Didier Marcel à Monaco

par Mathilde Roman

De l’art de l’écrin : Didier Marcel à Monaco

par Mathilde Roman

Le prix international de l’art contemporain de la fondation Prince Pierre de Monaco a été cette année attribué à Didier Marcel pour sa pièce « Sans titre (Labours) » (2006). L’occasion pour cet artiste de montrer l’œuvre primée mais également de profiter d’une production spécifique pour une exposition à Monaco du 8 octobre au 16 novembre 2008.

La salle d’exposition du quai Antoine Ier à Monaco est un espace difficile, vaste mais contraignant. Plutôt que de s’y adapter tant bien que mal, Didier Marcel l’a remodelé entièrement en y emboîtant un nouvel espace, plus étroit, mais parfaitement ajusté aux pièces présentées. Il est habituel pour Didier Marcel de s’emparer des conditions de perception de ses œuvres, jouant sur le renversement de perspectives, prenant à parti le contexte de l’installation. Mais l’impression qui domine cette fois est celle d’un véritable écrin. Dès l’entrée, on se retrouve au centre de l’alignement de trois sculptures, happé par leur blancheur de velour (« Phoenix Canariensis, Jardins de la Petite Afrique », 2008). Réalisées à partir de l’empreinte d’un palmier du jardin face au Casino à Monaco, ces trois troncs à échelle 1 sont placés à l’horizontale, flottant de manière aérienne. Le processus de moulage permet de retrouver le détail des formes, d’installer le regard dans le temps long de la croissance d’un arbre. La légèreté du dispositif de monstration (des socles fins en acier) crée un grand décalage entre la massivité des palmiers et la discrétion de leur tenue dans l’espace. Cette nouvelle pièce s’inscrit dans une recherche que Didier Marcel mène depuis plusieures années à partir de l’empreinte d’arbres de différentes espèces, prélevant dans la nature des motifs interprétés à l’aune du géométrique. Mais ici l’emprise du lieu est si forte qu’elle accapare avant tout les impressions générées par les sculptures.

Labours

Sans titre (Labours), 2006, vue de l'exposition à la Fondation Prince Pierre, photo Jérôme Schlomoff

Car en face, dans le prolongement des troncs, Didier Marcel a ouvert l’espace sur l’extérieur par des fenêtres panoramiques cadrant parfaitement l’imaginaire associé à Monaco: une accumulation excessive d’immeubles adossés sur un flanc de colline. Un sentiment contrasté se dégage de cette mise en perspective, dans le décalage entre l’atmosphère luxueuse, sereine et aérée des troncs et l’entremêlement cahotique des immeubles monégasques. Evidemment l’écrin réalisé par Didier Marcel prolonge aussi les multiples espaces de grand luxe qu’offre la principauté, et l’expérience esthétique que l’on vit en déambulant entre ces troncs, en inscrivant sa propre image dans les embouts réfléchissants, affirme ses similitudes avec les vitrines que l’on croise dans Monaco. Didier Marcel n’a pas cherché à intervenir en se démarquant de l’atmosphère du lieu. Cette pièce témoigne au contraire d’une forte coïncidence entre l’univers plastique de cet artiste et l’environnement de l’exposition. Il a voulu faire entrer la lumière et l’image de la ville à la rencontre de ses questionnements formels. Le souhait de s’inscrire dans le contexte l’amène même à affirmer « que le contenant a déterminé le contenu », puisque le projet était avant tout pour lui de prendre possession de l’espace en assumant cette localisation symboliquement très chargée. La vue sur Monaco devient « frise ornementale », la forme palmier est renversée pour générer un module duplicable dans des matériaux léchés et fascinants.

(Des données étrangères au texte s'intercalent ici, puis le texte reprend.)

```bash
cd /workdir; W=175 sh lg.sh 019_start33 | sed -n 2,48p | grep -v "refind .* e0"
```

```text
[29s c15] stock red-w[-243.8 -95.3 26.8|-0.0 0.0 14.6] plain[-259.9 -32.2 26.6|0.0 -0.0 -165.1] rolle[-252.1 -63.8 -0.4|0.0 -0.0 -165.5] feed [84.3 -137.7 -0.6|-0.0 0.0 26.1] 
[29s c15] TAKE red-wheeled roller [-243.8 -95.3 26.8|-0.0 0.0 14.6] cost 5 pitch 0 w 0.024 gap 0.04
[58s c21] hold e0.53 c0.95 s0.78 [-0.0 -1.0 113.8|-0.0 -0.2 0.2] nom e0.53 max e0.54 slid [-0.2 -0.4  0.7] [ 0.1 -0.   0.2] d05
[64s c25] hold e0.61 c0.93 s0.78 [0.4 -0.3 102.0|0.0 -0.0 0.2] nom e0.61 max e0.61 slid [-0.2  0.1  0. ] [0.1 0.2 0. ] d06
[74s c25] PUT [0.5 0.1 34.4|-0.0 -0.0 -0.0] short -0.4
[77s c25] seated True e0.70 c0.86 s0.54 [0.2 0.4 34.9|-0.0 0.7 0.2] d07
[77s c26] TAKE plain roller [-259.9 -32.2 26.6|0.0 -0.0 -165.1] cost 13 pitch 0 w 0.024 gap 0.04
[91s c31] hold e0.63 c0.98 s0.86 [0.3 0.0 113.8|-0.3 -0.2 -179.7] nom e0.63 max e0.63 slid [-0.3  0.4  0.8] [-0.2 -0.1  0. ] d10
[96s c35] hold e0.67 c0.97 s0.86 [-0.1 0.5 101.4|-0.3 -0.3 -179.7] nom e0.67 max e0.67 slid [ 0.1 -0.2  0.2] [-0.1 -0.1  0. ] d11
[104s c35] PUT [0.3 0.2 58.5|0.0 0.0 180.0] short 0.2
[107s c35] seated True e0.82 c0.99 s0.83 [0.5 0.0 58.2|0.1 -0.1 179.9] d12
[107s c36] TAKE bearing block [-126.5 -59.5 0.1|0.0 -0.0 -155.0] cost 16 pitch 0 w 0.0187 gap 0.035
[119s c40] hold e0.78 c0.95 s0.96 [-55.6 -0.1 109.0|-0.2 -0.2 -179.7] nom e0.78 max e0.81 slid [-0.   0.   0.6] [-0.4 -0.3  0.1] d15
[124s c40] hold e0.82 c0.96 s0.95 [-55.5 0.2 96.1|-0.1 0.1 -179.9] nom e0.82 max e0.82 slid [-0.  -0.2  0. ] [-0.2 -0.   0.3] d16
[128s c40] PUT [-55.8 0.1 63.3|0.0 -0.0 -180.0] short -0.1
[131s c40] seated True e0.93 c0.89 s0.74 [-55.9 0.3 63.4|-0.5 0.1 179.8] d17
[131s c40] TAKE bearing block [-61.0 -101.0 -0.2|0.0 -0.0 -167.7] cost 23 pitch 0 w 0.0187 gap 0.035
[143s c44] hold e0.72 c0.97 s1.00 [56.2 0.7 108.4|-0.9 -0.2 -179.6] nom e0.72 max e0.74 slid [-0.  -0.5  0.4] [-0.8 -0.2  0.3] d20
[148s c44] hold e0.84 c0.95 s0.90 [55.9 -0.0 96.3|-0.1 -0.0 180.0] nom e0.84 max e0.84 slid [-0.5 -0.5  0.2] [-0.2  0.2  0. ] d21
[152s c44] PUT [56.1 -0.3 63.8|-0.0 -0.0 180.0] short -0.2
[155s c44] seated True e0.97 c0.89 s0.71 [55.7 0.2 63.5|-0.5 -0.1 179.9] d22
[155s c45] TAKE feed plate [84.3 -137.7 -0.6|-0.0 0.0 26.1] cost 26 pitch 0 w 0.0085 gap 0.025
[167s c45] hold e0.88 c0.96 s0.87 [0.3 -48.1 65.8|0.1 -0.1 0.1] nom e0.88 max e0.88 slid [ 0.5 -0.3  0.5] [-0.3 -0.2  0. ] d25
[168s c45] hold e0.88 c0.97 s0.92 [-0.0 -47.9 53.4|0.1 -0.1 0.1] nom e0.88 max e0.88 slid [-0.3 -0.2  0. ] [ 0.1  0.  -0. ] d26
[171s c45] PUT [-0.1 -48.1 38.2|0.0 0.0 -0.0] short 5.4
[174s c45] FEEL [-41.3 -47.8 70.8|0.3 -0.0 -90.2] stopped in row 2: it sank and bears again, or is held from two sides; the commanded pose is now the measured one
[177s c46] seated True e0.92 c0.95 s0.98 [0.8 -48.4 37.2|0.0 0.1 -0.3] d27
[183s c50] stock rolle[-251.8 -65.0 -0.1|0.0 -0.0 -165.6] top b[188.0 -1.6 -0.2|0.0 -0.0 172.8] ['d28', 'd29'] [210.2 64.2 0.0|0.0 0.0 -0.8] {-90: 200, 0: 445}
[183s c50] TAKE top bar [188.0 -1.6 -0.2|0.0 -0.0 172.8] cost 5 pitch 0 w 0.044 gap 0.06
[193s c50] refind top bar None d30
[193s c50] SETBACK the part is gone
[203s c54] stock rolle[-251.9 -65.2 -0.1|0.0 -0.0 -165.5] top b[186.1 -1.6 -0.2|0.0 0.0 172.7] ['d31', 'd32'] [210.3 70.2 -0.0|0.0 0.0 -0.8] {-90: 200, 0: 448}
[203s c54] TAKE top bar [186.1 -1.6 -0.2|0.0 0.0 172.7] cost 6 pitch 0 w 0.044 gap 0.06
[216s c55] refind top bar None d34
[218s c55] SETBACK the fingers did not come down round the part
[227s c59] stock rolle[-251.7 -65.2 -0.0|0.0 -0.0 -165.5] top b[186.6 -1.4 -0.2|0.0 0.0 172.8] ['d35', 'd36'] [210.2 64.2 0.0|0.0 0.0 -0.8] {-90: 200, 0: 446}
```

vue de l'exposition à la Fondation Prince Pierre de Monaco

vue de l'exposition, photo Jérôme Schlomoff

Dans une alcôve encastrée au verso de cette pièce, l’œuvre primée fait pendant. De la blancheur immaculée on passe à la noirceur terreuse, de l’horizontalité à la verticalité, de la large posture panoramique à la perspective classique d’un tableau mis sous cadre dans un espace fermé. Le regard plonge dans le relief d’un champ labouré dont la forme prélevée offre une vision décalée, profondément expressive, d’une activité agricole mécanisée. Dans l’écrin de l’exposition, cette pièce en appelle à une réflexion amusée sur la muséification d’un travail de la terre qui n’est plus visible depuis longtemps sur le territoire minéral de la principauté. Réifié, encadré, sublimé aussi sans doute, ce morceau de terre se laisse bien plus travailler par l’imaginaire que ce que l’on découvre par les fenêtres.